Replacing column values in a pandas DataFrame

ghz 3months ago ⋅ 37 views

I'm trying to replace the values in one column of a dataframe. The column ('female') only contains the values 'female' and 'male'.

I have tried the following:

w['female']['female']='1'
w['female']['male']='0' 

But receive the exact same copy of the previous results.

I would ideally like to get some output which resembles the following loop element-wise.

if w['female'] =='female':
    w['female'] = '1';
else:
    w['female'] = '0';

I've looked through the gotchas documentation (http://pandas.pydata.org/pandas-docs/stable/gotchas.html) but cannot figure out why nothing happens.
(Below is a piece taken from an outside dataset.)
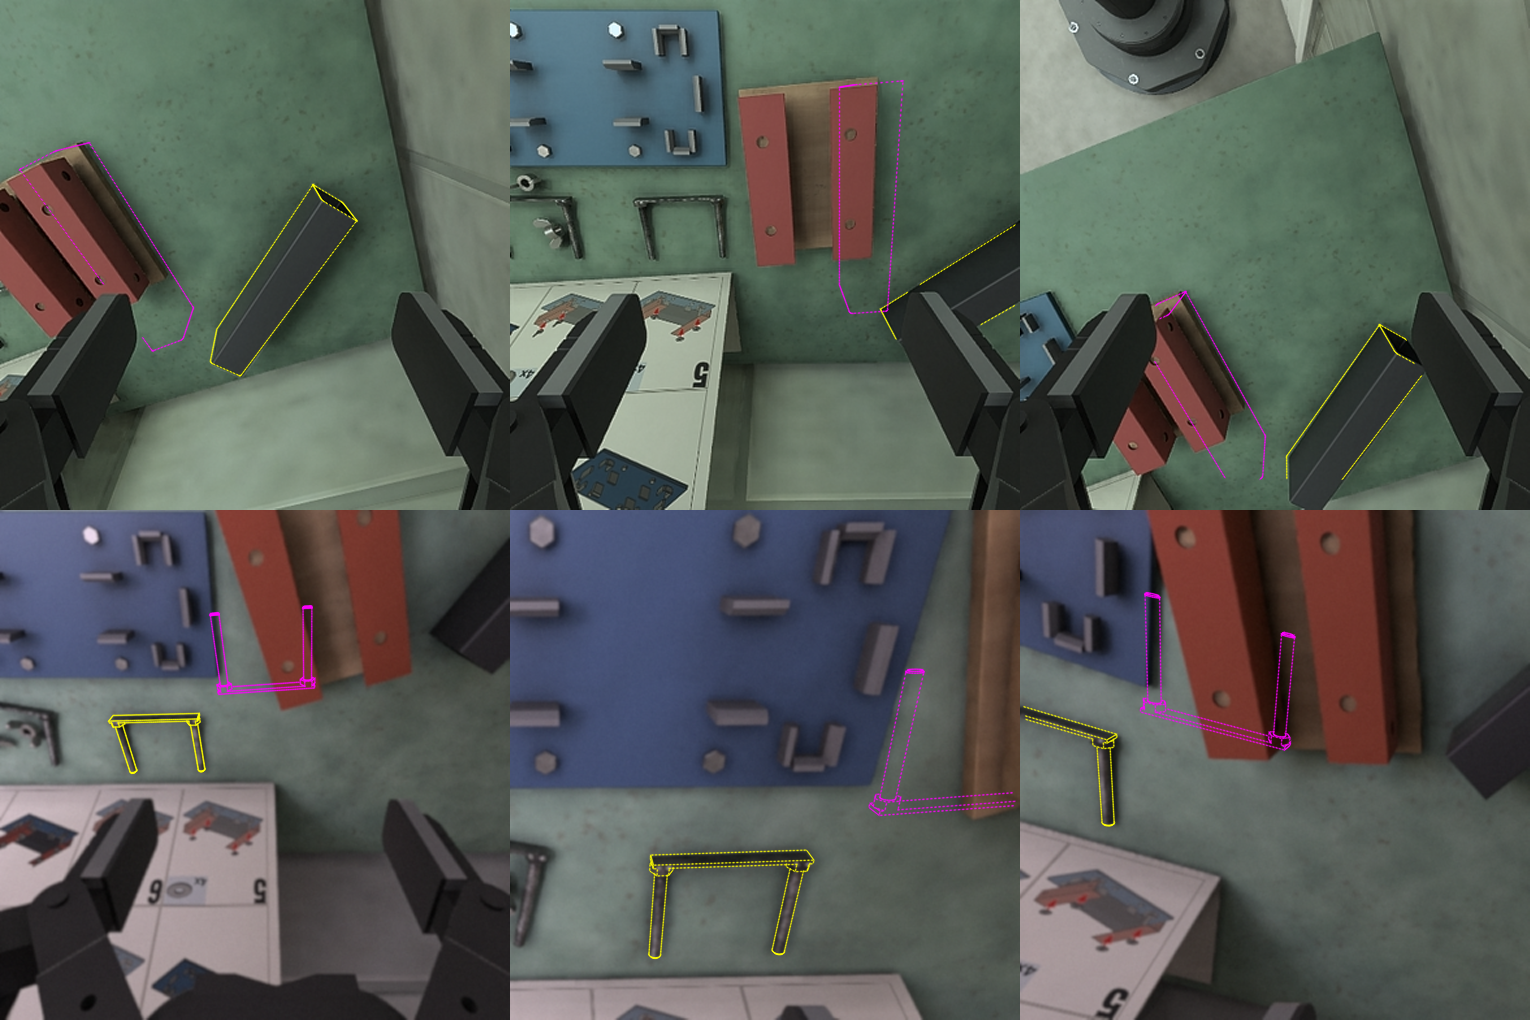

Any help will be appreciated.

Answers

In pandas, you cannot directly assign values to specific elements in a column in the way you are attempting. Instead, you should use the replace() method, or better yet, use map() or apply() to perform element-wise operations. Here's how you can achieve what you want.

1. Using map() (Recommended for this case)

The map() function is ideal for replacing values based on a mapping dictionary.

w['female'] = w['female'].map({'female': '1', 'male': '0'})

This will map each value of the 'female' column to '1' if it's 'female', and to '0' if it's 'male'.

2. Using replace()

Alternatively, you can use the replace() function, which allows you to specify values to replace directly.

w['female'] = w['female'].replace({'female': '1', 'male': '0'})

This will achieve the same result by replacing 'female' with '1' and 'male' with '0'.

3. Using apply() (if you want more flexibility)

If you need a more complex condition, apply() allows you to use a function on each element of the column.

w['female'] = w['female'].apply(lambda x: '1' if x == 'female' else '0')

This method is slightly more flexible because you can define more complex logic inside the lambda function if needed.

Why Your Original Code Didn't Work

Your original attempt used incorrect syntax for accessing and modifying values in pandas. Specifically, this line:

w['female']['female']='1'

is not valid, as it attempts to use indexing on the values directly rather than performing a conditional check and update on the column.

By using map(), replace(), or apply(), you'll efficiently update the values of the 'female' column in the way you're aiming to.